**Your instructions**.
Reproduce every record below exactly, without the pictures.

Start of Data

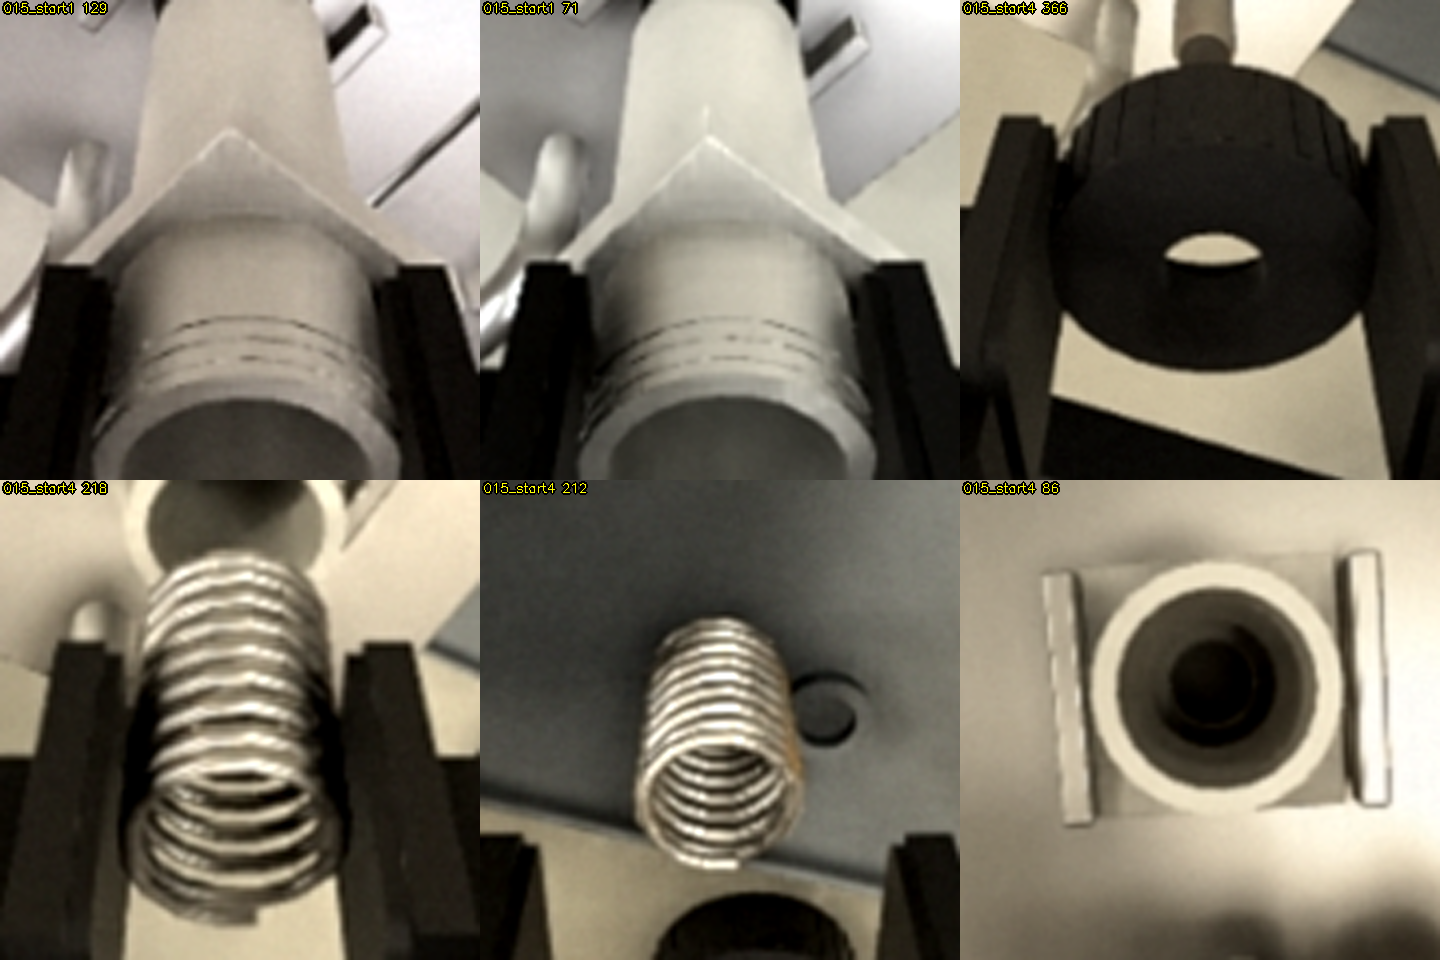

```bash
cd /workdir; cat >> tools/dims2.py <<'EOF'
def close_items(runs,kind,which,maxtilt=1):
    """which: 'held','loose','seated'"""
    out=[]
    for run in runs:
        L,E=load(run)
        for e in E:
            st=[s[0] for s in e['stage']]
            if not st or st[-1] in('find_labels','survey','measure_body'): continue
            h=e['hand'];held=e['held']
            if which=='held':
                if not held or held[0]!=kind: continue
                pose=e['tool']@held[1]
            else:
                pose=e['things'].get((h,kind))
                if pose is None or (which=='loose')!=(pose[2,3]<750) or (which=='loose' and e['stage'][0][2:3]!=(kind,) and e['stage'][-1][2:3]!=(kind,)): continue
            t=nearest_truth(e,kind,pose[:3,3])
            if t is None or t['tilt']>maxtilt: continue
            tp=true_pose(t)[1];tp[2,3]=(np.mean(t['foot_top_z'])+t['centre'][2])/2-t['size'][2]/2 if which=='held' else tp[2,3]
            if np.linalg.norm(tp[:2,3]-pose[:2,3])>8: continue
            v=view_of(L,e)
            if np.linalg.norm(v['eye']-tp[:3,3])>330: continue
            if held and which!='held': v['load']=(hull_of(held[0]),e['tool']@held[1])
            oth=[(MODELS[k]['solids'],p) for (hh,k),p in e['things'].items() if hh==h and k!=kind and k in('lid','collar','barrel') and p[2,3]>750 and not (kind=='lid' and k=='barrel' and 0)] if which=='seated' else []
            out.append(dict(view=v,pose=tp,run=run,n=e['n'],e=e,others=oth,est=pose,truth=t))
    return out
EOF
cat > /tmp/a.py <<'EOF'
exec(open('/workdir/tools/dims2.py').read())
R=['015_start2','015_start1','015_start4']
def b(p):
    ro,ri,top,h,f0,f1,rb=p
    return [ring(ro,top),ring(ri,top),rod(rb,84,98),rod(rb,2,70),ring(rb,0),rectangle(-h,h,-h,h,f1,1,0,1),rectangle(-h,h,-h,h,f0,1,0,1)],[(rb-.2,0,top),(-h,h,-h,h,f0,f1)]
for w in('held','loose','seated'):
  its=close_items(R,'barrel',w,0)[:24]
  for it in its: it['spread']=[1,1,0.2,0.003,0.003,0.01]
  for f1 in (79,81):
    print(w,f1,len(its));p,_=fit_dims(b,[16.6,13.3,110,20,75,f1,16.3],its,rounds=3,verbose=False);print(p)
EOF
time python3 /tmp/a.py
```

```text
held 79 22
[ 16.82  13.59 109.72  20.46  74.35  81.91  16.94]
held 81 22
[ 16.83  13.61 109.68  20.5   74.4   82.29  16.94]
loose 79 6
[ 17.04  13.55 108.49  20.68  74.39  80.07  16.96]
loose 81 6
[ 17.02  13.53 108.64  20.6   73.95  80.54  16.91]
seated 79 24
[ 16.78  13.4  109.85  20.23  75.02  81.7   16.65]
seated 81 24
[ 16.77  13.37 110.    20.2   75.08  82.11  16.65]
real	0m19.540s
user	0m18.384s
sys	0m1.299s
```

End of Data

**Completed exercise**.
```bash
cd /workdir; cat >> tools/dims2.py <<'EOF'
def close_items(runs,kind,which,maxtilt=1):
    """which: 'held','loose','seated'"""
    out=[]
    for run in runs:
        L,E=load(run)
        for e in E:
            st=[s[0] for s in e['stage']]
            if not st or st[-1] in('find_labels','survey','measure_body'): continue
            h=e['hand'];held=e['held']
            if which=='held':
                if not held or held[0]!=kind: continue
                pose=e['tool']@held[1]
            else:
                pose=e['things'].get((h,kind))
                if pose is None or (which=='loose')!=(pose[2,3]<750) or (which=='loose' and e['stage'][0][2:3]!=(kind,) and e['stage'][-1][2:3]!=(kind,)): continue
            t=nearest_truth(e,kind,pose[:3,3])
            if t is None or t['tilt']>maxtilt: continue
            tp=true_pose(t)[1];tp[2,3]=(np.mean(t['foot_top_z'])+t['centre'][2])/2-t['size'][2]/2 if which=='held' else tp[2,3]
            if np.linalg.norm(tp[:2,3]-pose[:2,3])>8: continue
            v=view_of(L,e)
            if np.linalg.norm(v['eye']-tp[:3,3])>330: continue
            if held and which!='held': v['load']=(hull_of(held[0]),e['tool']@held[1])
            oth=[(MODELS[k]['solids'],p) for (hh,k),p in e['things'].items() if hh==h and k!=kind and k in('lid','collar','barrel') and p[2,3]>750 and not (kind=='lid' and k=='barrel' and 0)] if which=='seated' else []
            out.append(dict(view=v,pose=tp,run=run,n=e['n'],e=e,others=oth,est=pose,truth=t))
    return out
EOF
cat > /tmp/a.py <<'EOF'
exec(open('/workdir/tools/dims2.py').read())
R=['015_start2','015_start1','015_start4']
def b(p):
    ro,ri,top,h,f0,f1,rb=p
    return [ring(ro,top),ring(ri,top),rod(rb,84,98),rod(rb,2,70),ring(rb,0),rectangle(-h,h,-h,h,f1,1,0,1),rectangle(-h,h,-h,h,f0,1,0,1)],[(rb-.2,0,top),(-h,h,-h,h,f0,f1)]
for w in('held','loose','seated'):
  its=close_items(R,'barrel',w,0)[:24]
  for it in its: it['spread']=[1,1,0.2,0.003,0.003,0.01]
  for f1 in (79,81):
    print(w,f1,len(its));p,_=fit_dims(b,[16.6,13.3,110,20,75,f1,16.3],its,rounds=3,verbose=False);print(p)
EOF
time python3 /tmp/a.py
```

```text
held 79 22
[ 16.82  13.59 109.72  20.46  74.35  81.91  16.94]
held 81 22
[ 16.83  13.61 109.68  20.5   74.4   82.29  16.94]
loose 79 6
[ 17.04  13.55 108.49  20.68  74.39  80.07  16.96]
loose 81 6
[ 17.02  13.53 108.64  20.6   73.95  80.54  16.91]
seated 79 24
[ 16.78  13.4  109.85  20.23  75.02  81.7   16.65]
seated 81 24
[ 16.77  13.37 110.    20.2   75.08  82.11  16.65]
real	0m19.540s
user	0m18.384s
sys	0m1.299s
```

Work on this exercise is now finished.